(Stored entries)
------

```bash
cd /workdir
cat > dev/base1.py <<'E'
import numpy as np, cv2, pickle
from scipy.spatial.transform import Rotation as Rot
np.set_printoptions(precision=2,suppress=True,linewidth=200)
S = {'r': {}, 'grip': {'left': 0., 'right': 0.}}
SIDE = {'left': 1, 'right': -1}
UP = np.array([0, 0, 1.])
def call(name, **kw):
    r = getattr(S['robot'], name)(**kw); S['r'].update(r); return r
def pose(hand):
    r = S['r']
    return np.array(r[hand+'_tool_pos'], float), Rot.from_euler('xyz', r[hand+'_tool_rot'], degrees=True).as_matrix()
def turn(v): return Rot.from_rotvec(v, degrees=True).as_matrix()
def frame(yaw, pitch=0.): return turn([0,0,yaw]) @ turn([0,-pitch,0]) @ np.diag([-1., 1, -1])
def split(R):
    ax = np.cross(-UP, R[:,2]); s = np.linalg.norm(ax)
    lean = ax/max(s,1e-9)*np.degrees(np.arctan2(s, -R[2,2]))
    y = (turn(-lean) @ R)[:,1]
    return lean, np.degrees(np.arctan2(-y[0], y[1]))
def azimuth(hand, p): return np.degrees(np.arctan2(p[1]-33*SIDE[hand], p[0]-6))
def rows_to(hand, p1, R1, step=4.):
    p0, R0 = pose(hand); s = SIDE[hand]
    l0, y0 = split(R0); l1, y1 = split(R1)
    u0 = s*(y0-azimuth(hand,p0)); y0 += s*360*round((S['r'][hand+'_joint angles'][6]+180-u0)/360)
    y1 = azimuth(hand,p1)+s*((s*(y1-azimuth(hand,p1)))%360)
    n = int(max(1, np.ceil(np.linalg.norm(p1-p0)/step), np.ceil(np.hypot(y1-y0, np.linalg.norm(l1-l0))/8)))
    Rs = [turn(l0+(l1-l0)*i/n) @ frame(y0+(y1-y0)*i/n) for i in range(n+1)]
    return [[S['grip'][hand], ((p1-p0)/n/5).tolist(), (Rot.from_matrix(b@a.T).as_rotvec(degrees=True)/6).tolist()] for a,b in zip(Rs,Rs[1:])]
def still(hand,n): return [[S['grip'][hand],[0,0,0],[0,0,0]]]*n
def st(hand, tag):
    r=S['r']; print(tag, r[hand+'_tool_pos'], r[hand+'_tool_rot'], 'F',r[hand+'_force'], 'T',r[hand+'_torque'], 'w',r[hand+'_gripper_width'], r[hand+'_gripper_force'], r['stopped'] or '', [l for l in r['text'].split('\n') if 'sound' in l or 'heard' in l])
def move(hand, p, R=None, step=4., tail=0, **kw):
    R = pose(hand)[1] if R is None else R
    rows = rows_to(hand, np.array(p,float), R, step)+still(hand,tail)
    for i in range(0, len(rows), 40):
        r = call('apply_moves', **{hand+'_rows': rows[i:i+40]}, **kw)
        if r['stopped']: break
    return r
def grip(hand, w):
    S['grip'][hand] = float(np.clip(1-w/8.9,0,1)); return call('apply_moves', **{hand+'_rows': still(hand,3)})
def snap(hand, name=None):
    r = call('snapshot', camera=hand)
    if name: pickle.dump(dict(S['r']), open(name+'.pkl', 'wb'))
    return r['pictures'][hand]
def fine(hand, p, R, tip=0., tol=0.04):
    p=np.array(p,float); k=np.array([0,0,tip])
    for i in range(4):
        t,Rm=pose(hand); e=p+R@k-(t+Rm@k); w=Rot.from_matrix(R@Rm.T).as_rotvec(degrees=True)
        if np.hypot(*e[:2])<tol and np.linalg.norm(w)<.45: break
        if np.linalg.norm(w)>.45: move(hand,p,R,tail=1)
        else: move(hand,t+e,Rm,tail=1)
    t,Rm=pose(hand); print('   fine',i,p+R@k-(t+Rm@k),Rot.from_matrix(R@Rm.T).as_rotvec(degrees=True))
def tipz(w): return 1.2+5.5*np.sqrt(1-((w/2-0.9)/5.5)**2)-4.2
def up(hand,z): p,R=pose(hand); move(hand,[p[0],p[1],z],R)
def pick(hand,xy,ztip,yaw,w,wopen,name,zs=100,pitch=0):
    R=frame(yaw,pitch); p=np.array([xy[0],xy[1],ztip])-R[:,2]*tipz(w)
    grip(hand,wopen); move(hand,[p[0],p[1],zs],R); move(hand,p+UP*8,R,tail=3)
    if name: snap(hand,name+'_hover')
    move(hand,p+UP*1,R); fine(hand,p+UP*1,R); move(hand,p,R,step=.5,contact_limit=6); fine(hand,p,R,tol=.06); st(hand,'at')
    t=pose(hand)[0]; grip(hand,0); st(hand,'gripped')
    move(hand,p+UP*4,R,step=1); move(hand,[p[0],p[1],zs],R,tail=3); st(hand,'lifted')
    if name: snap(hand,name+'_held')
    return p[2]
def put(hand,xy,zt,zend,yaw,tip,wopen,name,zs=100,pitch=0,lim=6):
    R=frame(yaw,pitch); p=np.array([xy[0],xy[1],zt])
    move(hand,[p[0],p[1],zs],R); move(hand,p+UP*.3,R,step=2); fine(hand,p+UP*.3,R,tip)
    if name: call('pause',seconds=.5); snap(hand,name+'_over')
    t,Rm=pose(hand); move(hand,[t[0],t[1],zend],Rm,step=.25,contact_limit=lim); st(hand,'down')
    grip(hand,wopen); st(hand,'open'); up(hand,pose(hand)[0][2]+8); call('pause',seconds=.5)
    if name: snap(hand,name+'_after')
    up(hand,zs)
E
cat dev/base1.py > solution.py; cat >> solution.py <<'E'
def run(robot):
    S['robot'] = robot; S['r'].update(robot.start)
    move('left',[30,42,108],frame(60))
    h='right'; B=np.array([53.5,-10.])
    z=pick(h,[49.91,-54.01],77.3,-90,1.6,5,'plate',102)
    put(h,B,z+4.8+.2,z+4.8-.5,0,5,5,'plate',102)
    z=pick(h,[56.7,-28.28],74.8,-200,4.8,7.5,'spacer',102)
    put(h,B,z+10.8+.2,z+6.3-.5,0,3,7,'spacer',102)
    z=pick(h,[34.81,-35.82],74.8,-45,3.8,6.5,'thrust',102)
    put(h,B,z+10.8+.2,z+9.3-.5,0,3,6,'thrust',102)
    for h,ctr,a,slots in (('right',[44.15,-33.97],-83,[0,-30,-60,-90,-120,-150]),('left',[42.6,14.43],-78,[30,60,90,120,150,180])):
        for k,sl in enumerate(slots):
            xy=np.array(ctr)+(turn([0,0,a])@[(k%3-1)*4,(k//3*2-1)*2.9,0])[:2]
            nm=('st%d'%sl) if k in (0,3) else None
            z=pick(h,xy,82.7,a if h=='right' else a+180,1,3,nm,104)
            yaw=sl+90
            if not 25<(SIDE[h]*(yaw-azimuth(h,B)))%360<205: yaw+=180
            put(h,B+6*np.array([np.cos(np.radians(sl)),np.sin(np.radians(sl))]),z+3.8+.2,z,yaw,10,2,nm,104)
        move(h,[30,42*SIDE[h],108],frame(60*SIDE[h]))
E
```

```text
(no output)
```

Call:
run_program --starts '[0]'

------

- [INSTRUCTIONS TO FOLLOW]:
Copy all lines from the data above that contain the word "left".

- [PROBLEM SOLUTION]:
S = {'r': {}, 'grip': {'left': 0., 'right': 0.}}
SIDE = {'left': 1, 'right': -1}
    move('left',[30,42,108],frame(60))
    for h,ctr,a,slots in (('right',[44.15,-33.97],-83,[0,-30,-60,-90,-120,-150]),('left',[42.6,14.43],-78,[30,60,90,120,150,180])):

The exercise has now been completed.